The incident angle of the deposition material 35 increases in a direction toward the outer edge of the substrate 20 from the deposition source 40. The deposition mask 200 according to the comparative example has the same step height h of the first surface holes 222 and the same step height H of the second surface holes 224 of the openings 220 at all the positions of the mask. Therefore, the shadow effect increases in a direction toward the outer edge of the substrate 20 from the deposition source 40. Therefore, in order to prevent degradation of deposition uniformity due to the shadow effect, the opening is made to have an increased opening width, and thus have an increased deposition margin.
However, the deposition mask 200 according to the comparative example has the same opening width w of the first surface holes 222 and the same opening width W of the second surface holes 224 of the openings 220 at all the positions of the mask. Therefore, the deposition uniformity may degrade due to the shadow effect.
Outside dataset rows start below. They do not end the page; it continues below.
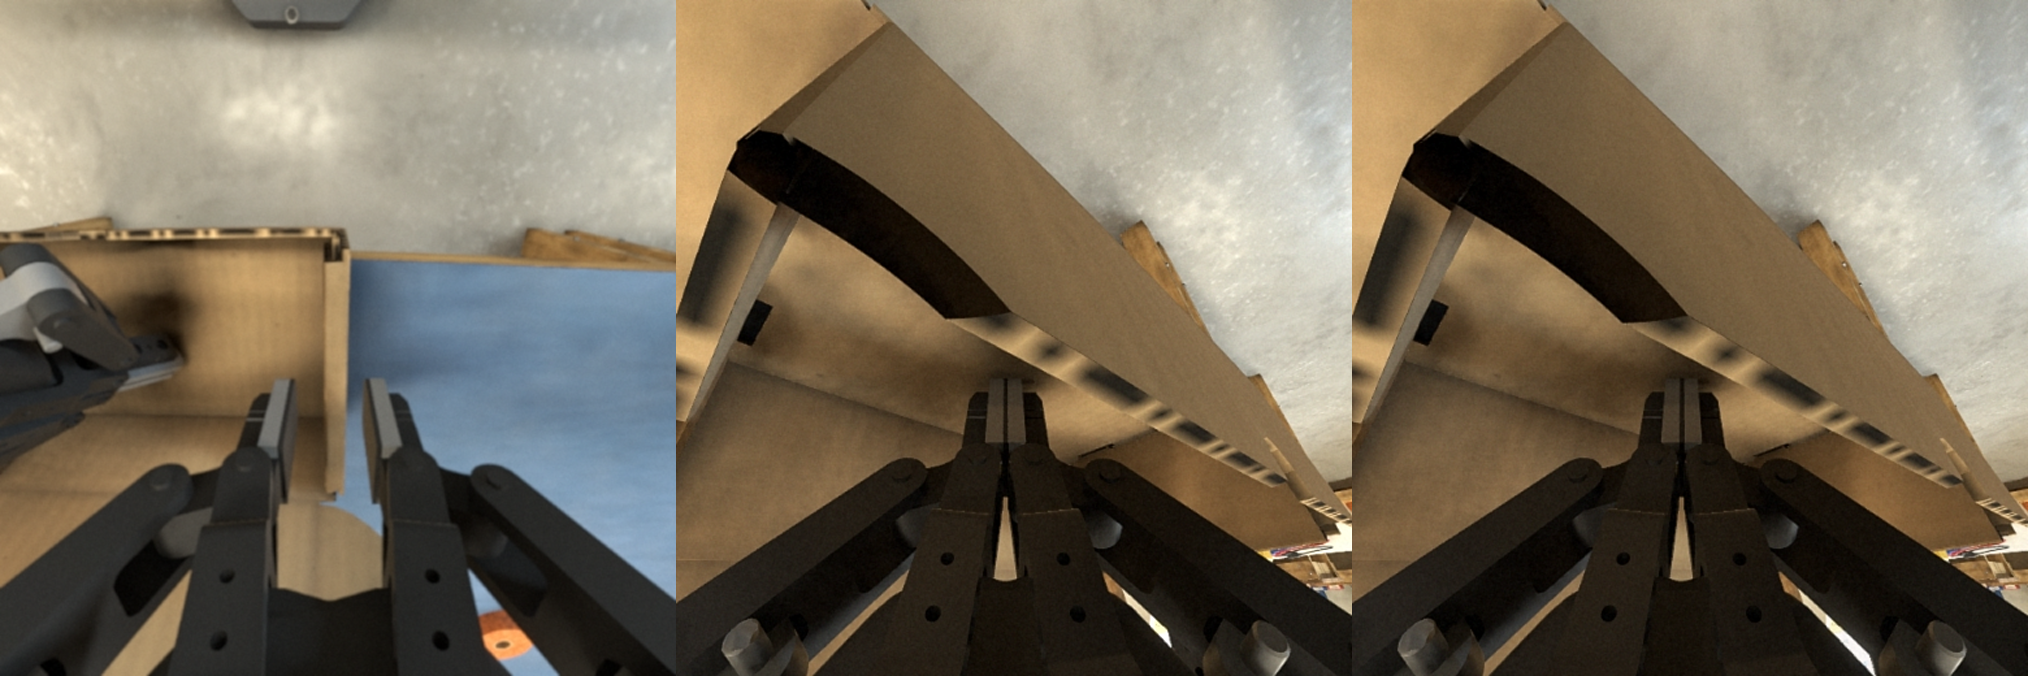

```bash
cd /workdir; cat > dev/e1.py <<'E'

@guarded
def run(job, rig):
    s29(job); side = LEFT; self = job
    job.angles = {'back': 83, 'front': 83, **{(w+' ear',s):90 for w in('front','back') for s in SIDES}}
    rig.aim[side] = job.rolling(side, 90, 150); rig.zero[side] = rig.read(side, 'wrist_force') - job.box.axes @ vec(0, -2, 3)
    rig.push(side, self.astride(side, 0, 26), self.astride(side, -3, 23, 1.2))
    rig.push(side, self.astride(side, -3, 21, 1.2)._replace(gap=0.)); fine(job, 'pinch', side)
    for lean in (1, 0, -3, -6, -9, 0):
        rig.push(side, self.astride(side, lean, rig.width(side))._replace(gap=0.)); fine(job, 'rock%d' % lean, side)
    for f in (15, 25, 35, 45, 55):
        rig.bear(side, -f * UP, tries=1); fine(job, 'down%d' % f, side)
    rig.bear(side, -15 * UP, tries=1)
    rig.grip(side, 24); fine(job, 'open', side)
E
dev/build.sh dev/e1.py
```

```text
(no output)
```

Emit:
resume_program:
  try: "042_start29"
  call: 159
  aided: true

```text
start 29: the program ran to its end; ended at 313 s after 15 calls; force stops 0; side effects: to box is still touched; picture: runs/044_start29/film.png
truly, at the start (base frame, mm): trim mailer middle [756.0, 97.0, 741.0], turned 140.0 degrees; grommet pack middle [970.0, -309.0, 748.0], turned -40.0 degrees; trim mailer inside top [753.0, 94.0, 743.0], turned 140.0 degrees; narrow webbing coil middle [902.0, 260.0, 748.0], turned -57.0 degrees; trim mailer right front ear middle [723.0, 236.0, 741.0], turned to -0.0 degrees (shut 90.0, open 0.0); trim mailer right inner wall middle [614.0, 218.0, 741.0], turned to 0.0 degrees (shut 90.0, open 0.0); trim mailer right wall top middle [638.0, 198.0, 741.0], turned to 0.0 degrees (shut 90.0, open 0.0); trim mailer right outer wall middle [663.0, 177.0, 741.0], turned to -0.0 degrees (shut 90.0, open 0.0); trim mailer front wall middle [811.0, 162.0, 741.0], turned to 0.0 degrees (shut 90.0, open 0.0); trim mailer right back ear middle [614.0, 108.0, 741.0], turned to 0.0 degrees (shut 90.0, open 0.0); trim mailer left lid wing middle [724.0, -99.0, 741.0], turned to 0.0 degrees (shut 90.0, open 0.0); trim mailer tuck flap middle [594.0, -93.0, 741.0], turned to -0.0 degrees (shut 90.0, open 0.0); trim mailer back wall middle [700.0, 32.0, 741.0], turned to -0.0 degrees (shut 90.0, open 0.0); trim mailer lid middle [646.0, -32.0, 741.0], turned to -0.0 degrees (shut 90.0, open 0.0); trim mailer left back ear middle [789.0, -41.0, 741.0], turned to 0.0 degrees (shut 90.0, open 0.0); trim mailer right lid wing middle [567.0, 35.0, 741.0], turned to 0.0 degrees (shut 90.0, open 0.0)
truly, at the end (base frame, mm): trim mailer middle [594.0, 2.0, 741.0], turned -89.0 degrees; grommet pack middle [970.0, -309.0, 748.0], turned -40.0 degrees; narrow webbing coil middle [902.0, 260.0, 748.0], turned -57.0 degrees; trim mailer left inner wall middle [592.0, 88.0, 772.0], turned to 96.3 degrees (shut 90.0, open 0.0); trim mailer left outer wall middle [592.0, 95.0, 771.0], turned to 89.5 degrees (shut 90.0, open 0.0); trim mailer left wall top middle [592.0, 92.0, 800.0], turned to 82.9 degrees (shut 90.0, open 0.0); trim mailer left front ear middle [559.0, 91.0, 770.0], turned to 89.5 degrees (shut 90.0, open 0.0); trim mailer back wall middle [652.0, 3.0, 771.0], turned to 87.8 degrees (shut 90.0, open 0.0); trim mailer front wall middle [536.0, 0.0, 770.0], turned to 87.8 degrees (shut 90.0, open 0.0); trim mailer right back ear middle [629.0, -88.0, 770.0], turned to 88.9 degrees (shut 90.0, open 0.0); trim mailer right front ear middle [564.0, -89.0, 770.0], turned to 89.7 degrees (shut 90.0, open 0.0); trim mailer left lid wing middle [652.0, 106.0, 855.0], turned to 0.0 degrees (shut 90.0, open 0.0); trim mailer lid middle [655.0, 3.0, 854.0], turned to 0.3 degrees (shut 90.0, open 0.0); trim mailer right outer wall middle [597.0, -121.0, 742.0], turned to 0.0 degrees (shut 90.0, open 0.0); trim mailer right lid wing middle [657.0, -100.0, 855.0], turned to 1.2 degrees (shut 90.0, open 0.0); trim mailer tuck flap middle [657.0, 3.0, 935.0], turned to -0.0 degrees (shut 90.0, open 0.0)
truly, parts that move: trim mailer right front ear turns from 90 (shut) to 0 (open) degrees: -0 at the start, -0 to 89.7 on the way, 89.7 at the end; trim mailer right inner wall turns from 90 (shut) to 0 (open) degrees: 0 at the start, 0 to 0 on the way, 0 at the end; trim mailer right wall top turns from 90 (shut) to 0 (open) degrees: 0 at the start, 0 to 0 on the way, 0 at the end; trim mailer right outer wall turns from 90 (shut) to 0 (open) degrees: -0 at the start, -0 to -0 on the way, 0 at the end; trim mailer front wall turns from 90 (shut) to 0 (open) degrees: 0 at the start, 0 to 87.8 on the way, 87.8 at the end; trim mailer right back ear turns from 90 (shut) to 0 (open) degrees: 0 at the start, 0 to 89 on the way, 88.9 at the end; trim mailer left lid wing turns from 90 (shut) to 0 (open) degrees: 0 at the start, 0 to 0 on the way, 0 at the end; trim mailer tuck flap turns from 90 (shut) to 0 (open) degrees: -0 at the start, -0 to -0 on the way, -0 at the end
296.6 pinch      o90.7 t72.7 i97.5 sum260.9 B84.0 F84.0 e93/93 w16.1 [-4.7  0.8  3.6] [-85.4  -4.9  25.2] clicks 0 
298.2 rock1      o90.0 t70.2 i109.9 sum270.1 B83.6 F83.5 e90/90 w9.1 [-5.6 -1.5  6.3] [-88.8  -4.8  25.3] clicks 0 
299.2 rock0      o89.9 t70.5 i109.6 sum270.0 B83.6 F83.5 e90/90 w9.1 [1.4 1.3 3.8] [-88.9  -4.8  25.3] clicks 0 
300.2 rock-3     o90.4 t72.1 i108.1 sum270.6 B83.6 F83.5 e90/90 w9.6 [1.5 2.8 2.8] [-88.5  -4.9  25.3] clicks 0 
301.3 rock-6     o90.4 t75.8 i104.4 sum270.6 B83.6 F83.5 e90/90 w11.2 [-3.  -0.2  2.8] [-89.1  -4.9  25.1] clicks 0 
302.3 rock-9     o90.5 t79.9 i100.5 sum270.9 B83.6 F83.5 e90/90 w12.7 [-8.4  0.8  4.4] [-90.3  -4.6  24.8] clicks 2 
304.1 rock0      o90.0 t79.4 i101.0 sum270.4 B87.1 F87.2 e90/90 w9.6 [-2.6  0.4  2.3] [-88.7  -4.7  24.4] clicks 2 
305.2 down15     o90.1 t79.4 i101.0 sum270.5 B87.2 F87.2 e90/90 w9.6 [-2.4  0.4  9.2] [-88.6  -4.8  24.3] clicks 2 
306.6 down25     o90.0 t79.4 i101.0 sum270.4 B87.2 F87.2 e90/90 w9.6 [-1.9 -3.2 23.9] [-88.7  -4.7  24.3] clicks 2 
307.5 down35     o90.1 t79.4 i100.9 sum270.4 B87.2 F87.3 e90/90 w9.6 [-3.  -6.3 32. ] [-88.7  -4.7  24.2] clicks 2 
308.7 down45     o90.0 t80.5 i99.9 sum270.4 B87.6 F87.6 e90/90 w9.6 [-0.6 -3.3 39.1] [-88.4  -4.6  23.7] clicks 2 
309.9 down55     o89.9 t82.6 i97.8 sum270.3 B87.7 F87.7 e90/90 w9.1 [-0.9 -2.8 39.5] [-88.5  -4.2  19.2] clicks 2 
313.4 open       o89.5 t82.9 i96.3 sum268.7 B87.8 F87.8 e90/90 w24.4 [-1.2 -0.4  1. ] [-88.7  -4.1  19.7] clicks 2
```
FIG. 5 illustrates a deposition path of the deposition mask illustrated in FIG. 3.
Referring to FIGS. 3 and 5, the first, second and third openings 120 a, 120 b, and 120 c have the same opening width Wa, Wb, and Wc, which are exposed to the second surface 114, of the second surface holes 124 a, 124 b, and 124 c. However, the step height ha2 or hc1 of the side surface 127 a or 125 c in a direction toward the second opening among both side surfaces of the first surface hole 122 a or 122 c of each of the first opening 120 a and the third opening 120 c is smaller than the step heights hb1 and hb2 of both side surfaces 125 a and 127 c of the first surface hole 122 b of the second opening 120 b.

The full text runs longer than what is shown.